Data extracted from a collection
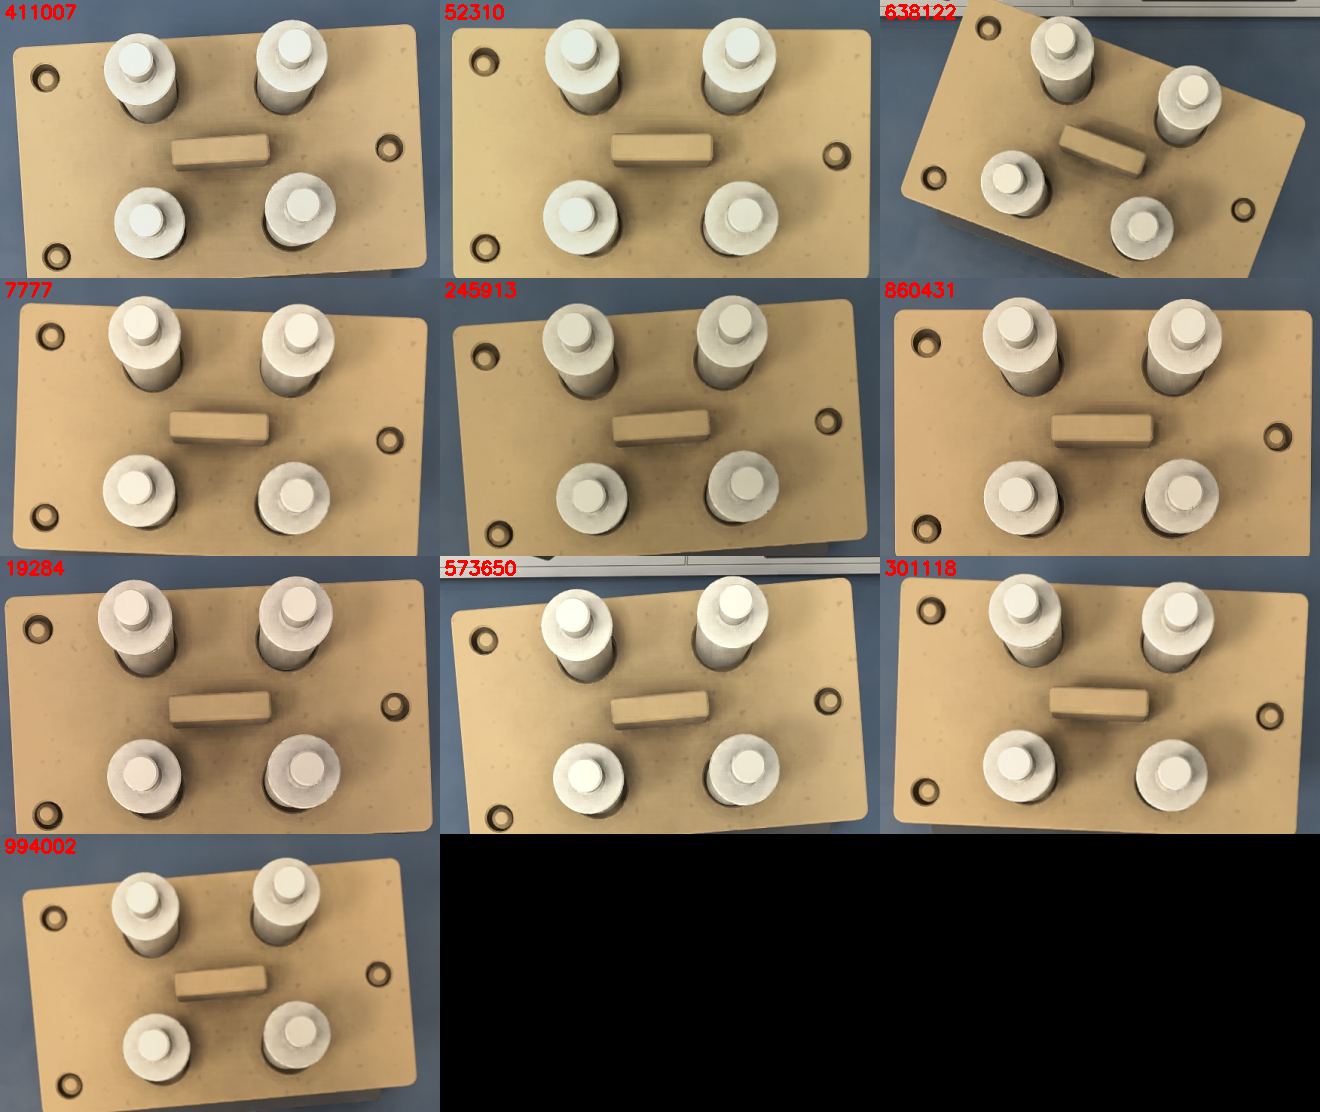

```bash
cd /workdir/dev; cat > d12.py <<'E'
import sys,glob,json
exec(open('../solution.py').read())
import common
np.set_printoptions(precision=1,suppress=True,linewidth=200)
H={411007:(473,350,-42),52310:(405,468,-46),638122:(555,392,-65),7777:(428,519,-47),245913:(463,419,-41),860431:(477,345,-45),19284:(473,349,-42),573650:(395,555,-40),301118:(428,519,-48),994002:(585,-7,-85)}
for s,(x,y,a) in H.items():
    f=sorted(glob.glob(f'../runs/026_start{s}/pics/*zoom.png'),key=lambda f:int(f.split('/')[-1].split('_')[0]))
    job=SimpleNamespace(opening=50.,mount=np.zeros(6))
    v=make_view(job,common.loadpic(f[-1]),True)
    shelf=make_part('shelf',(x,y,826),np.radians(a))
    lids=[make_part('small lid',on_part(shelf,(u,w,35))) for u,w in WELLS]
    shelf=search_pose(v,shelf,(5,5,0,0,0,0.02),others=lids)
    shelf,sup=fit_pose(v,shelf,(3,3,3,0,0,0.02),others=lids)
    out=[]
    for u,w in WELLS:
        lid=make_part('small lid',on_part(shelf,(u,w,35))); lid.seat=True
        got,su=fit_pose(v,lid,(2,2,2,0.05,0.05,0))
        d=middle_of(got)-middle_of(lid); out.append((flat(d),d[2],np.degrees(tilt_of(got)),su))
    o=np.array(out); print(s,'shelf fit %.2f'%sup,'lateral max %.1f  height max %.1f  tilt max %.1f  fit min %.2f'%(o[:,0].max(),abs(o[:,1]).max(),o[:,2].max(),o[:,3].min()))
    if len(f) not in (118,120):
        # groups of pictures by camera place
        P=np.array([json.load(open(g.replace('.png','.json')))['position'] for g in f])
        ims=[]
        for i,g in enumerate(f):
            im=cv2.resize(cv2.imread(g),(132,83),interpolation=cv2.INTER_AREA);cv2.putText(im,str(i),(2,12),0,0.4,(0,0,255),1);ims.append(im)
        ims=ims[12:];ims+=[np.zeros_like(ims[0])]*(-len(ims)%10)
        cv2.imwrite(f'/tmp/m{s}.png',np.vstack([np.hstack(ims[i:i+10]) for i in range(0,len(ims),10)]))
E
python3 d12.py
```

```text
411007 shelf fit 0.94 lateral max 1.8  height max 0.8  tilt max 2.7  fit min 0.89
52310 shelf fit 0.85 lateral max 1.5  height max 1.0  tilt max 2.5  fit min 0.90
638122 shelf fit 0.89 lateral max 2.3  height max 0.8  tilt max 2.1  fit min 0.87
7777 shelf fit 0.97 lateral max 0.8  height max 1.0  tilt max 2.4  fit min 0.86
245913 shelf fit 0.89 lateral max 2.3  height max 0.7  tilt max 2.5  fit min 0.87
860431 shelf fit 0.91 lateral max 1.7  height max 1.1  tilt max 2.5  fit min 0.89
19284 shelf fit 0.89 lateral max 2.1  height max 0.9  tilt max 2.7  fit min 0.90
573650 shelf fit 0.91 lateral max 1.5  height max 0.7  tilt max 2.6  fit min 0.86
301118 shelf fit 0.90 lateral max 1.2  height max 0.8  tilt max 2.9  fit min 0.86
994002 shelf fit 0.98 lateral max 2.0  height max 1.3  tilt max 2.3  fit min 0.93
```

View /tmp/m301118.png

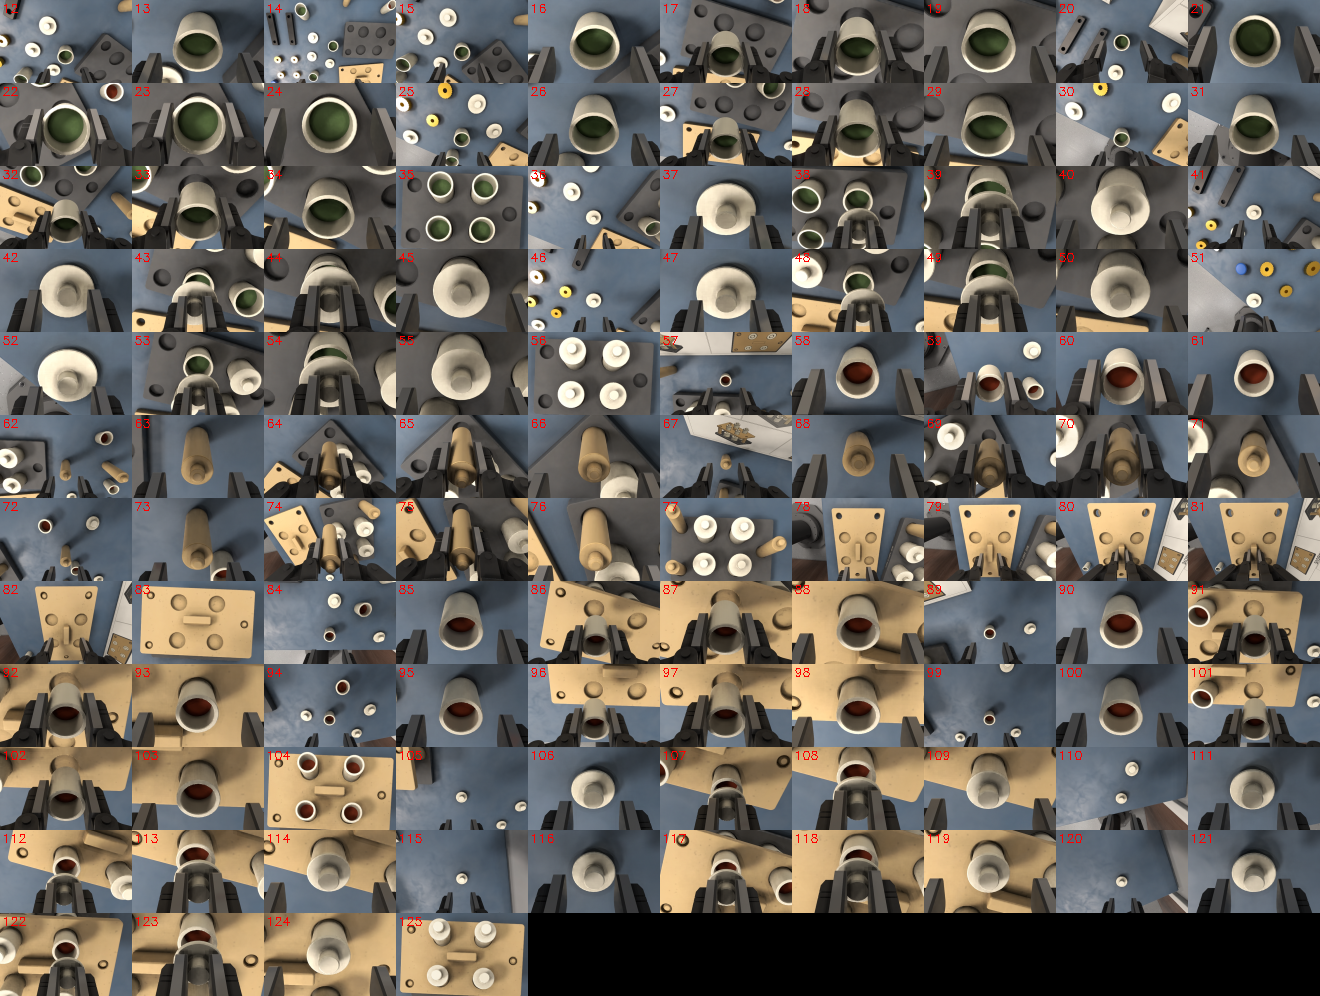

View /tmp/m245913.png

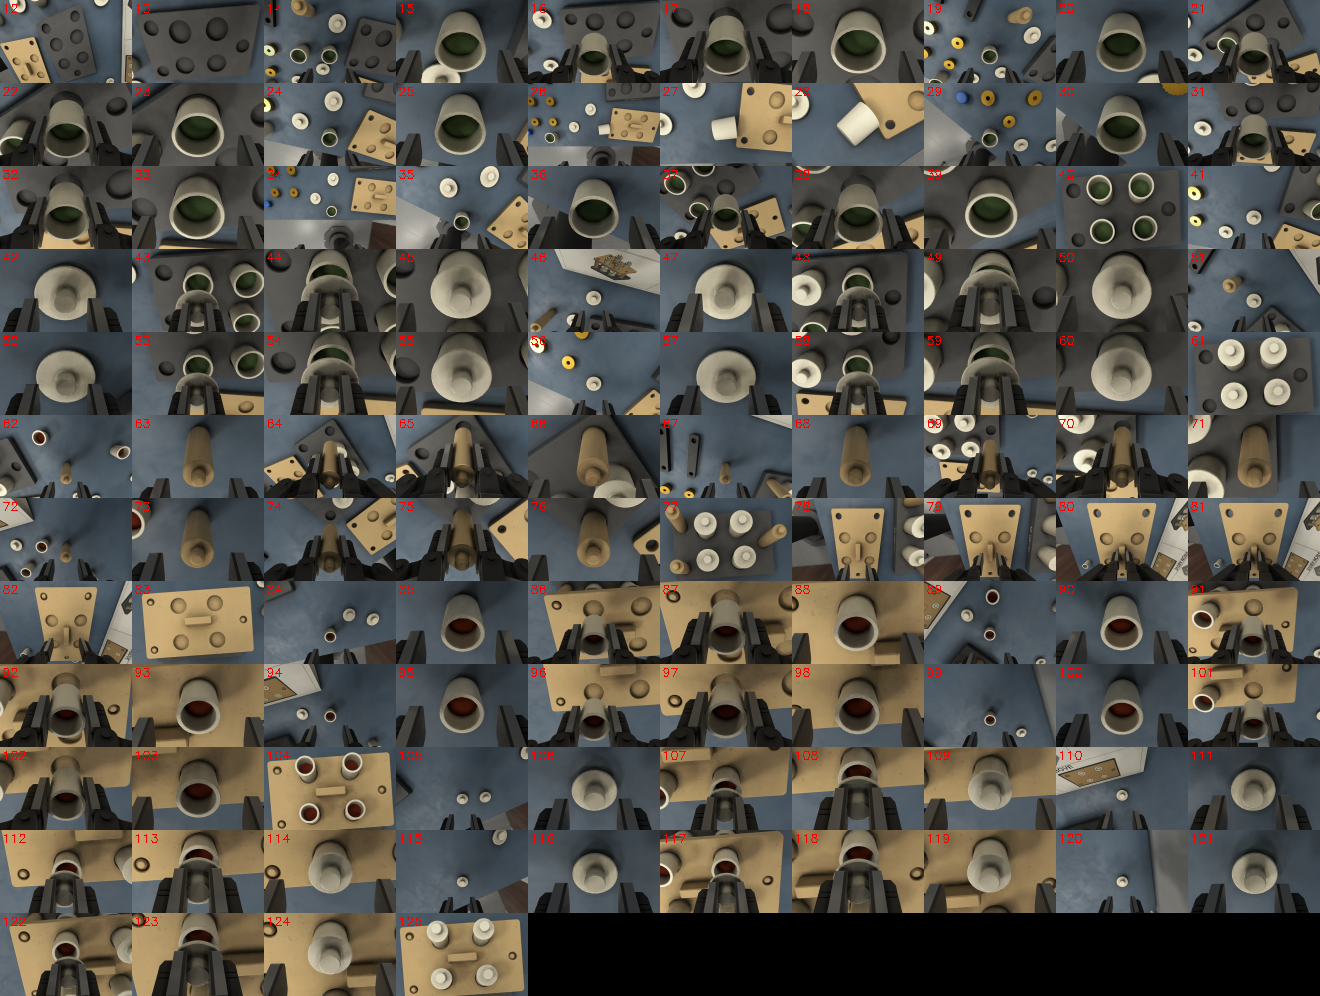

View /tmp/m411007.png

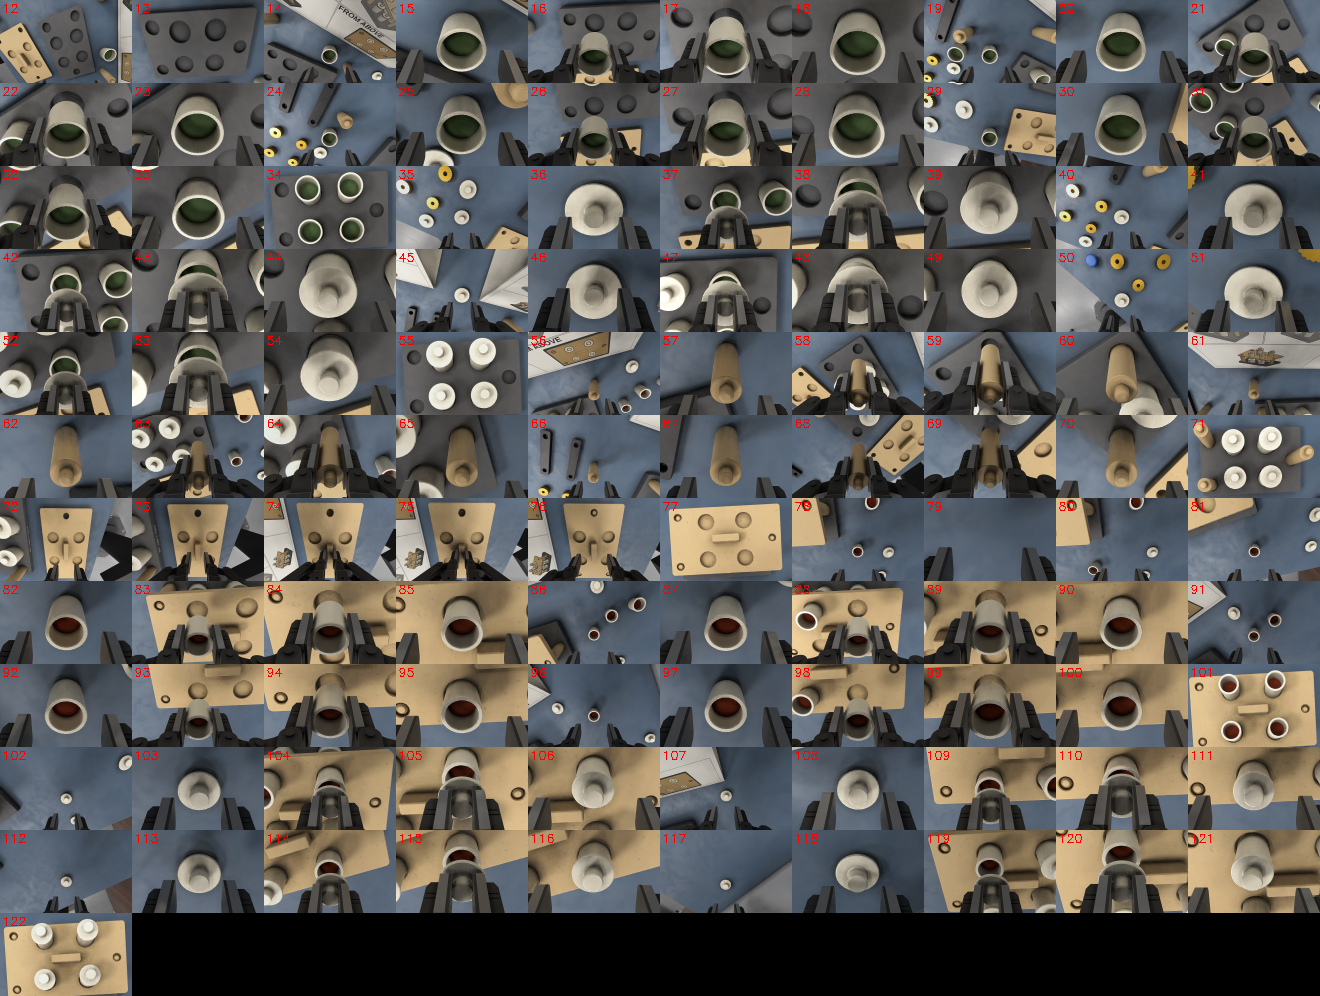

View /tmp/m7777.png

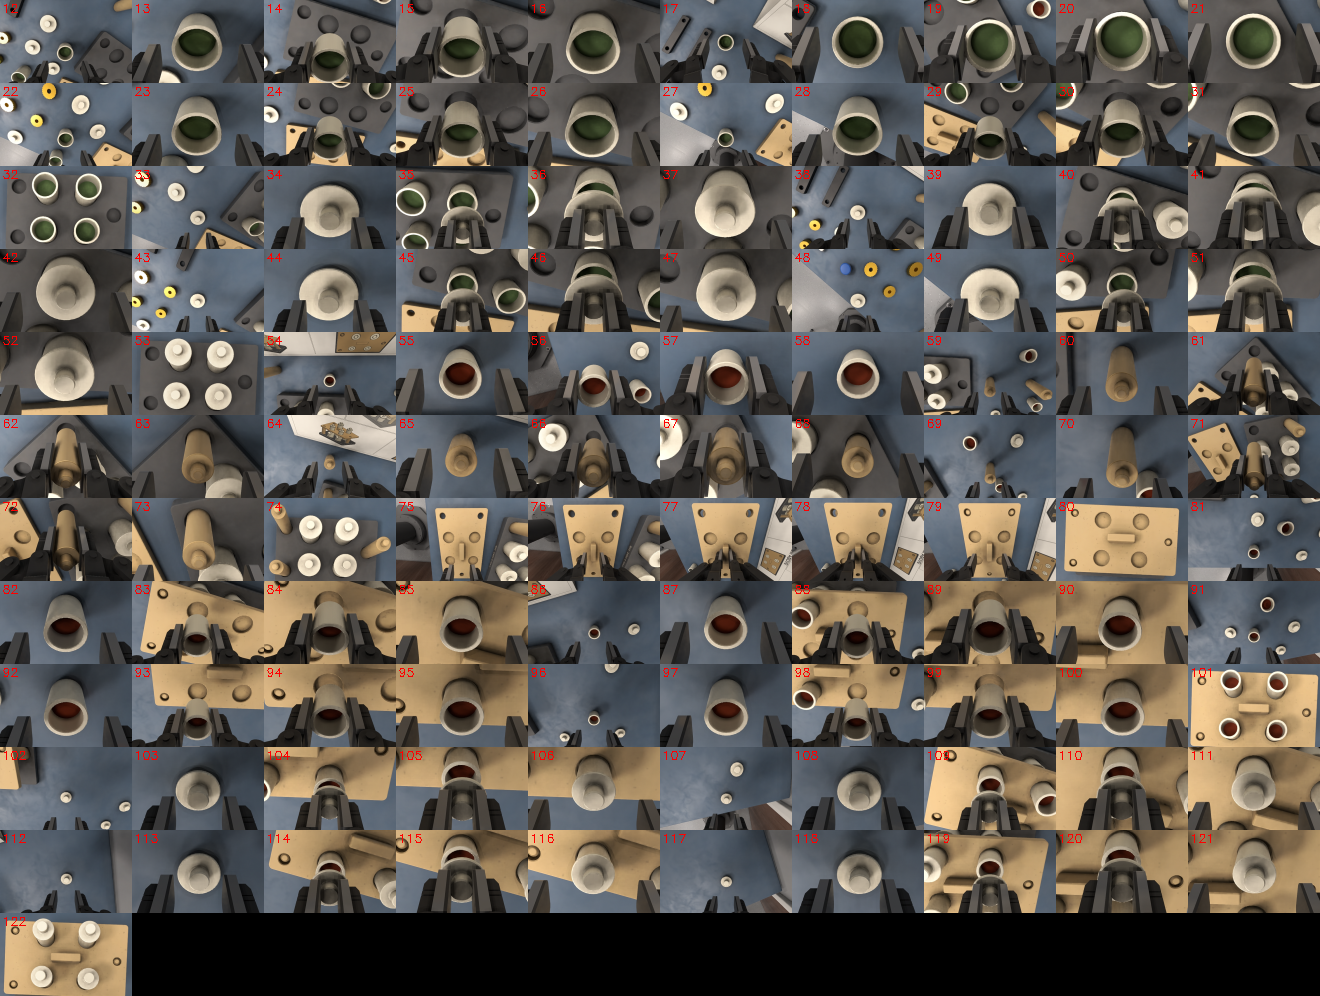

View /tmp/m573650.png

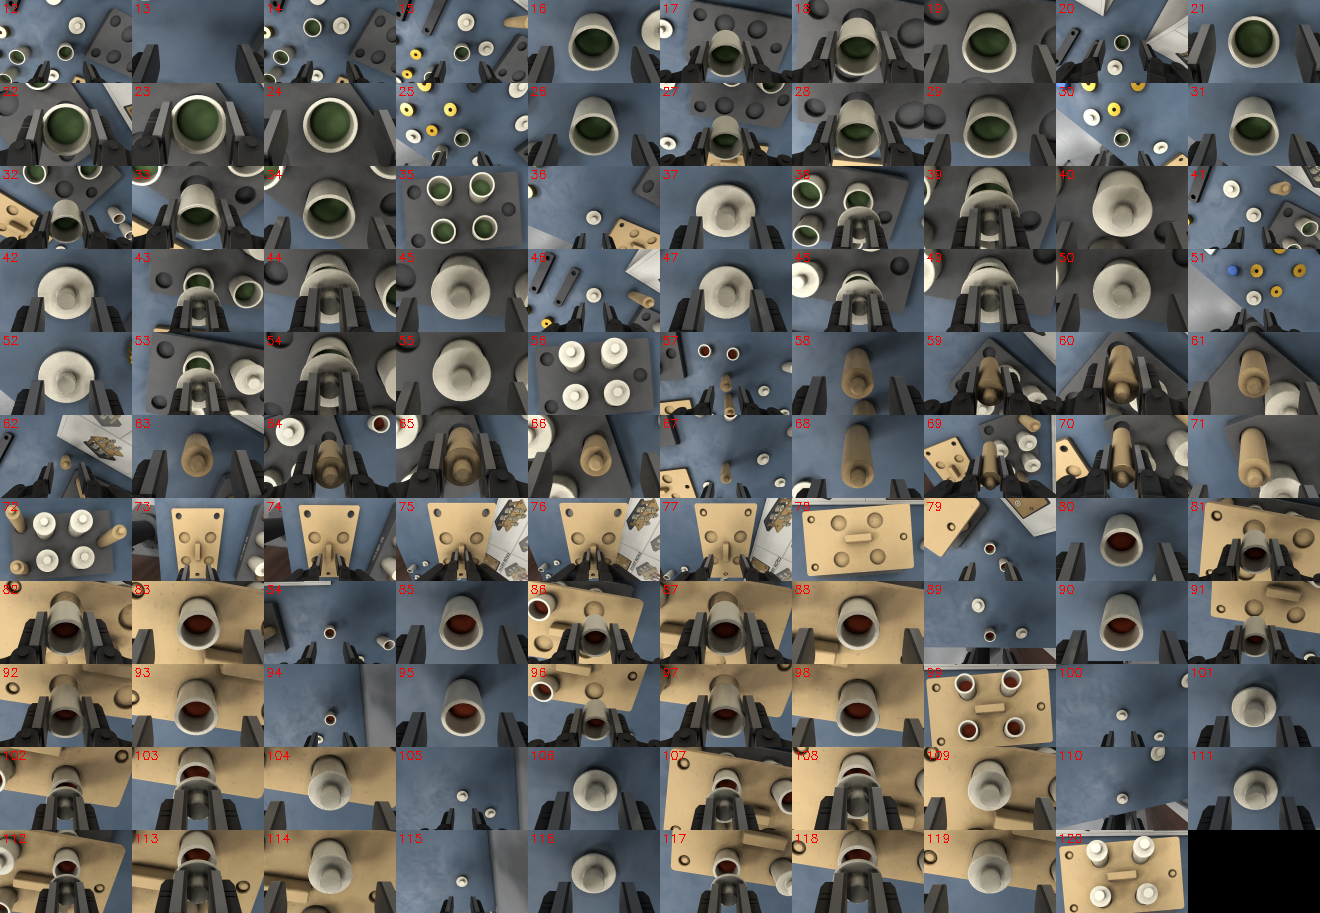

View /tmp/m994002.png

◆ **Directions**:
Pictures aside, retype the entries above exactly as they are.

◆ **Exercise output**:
```bash
cd /workdir/dev; cat > d12.py <<'E'
import sys,glob,json
exec(open('../solution.py').read())
import common
np.set_printoptions(precision=1,suppress=True,linewidth=200)
H={411007:(473,350,-42),52310:(405,468,-46),638122:(555,392,-65),7777:(428,519,-47),245913:(463,419,-41),860431:(477,345,-45),19284:(473,349,-42),573650:(395,555,-40),301118:(428,519,-48),994002:(585,-7,-85)}
for s,(x,y,a) in H.items():
    f=sorted(glob.glob(f'../runs/026_start{s}/pics/*zoom.png'),key=lambda f:int(f.split('/')[-1].split('_')[0]))
    job=SimpleNamespace(opening=50.,mount=np.zeros(6))
    v=make_view(job,common.loadpic(f[-1]),True)
    shelf=make_part('shelf',(x,y,826),np.radians(a))
    lids=[make_part('small lid',on_part(shelf,(u,w,35))) for u,w in WELLS]
    shelf=search_pose(v,shelf,(5,5,0,0,0,0.02),others=lids)
    shelf,sup=fit_pose(v,shelf,(3,3,3,0,0,0.02),others=lids)
    out=[]
    for u,w in WELLS:
        lid=make_part('small lid',on_part(shelf,(u,w,35))); lid.seat=True
        got,su=fit_pose(v,lid,(2,2,2,0.05,0.05,0))
        d=middle_of(got)-middle_of(lid); out.append((flat(d),d[2],np.degrees(tilt_of(got)),su))
    o=np.array(out); print(s,'shelf fit %.2f'%sup,'lateral max %.1f  height max %.1f  tilt max %.1f  fit min %.2f'%(o[:,0].max(),abs(o[:,1]).max(),o[:,2].max(),o[:,3].min()))
    if len(f) not in (118,120):
        # groups of pictures by camera place
        P=np.array([json.load(open(g.replace('.png','.json')))['position'] for g in f])
        ims=[]
        for i,g in enumerate(f):
            im=cv2.resize(cv2.imread(g),(132,83),interpolation=cv2.INTER_AREA);cv2.putText(im,str(i),(2,12),0,0.4,(0,0,255),1);ims.append(im)
        ims=ims[12:];ims+=[np.zeros_like(ims[0])]*(-len(ims)%10)
        cv2.imwrite(f'/tmp/m{s}.png',np.vstack([np.hstack(ims[i:i+10]) for i in range(0,len(ims),10)]))
E
python3 d12.py
```

```text
411007 shelf fit 0.94 lateral max 1.8  height max 0.8  tilt max 2.7  fit min 0.89
52310 shelf fit 0.85 lateral max 1.5  height max 1.0  tilt max 2.5  fit min 0.90
638122 shelf fit 0.89 lateral max 2.3  height max 0.8  tilt max 2.1  fit min 0.87
7777 shelf fit 0.97 lateral max 0.8  height max 1.0  tilt max 2.4  fit min 0.86
245913 shelf fit 0.89 lateral max 2.3  height max 0.7  tilt max 2.5  fit min 0.87
860431 shelf fit 0.91 lateral max 1.7  height max 1.1  tilt max 2.5  fit min 0.89
19284 shelf fit 0.89 lateral max 2.1  height max 0.9  tilt max 2.7  fit min 0.90
573650 shelf fit 0.91 lateral max 1.5  height max 0.7  tilt max 2.6  fit min 0.86
301118 shelf fit 0.90 lateral max 1.2  height max 0.8  tilt max 2.9  fit min 0.86
994002 shelf fit 0.98 lateral max 2.0  height max 1.3  tilt max 2.3  fit min 0.93
```

View /tmp/m301118.png


View /tmp/m245913.png


View /tmp/m411007.png


View /tmp/m7777.png


View /tmp/m573650.png


View /tmp/m994002.png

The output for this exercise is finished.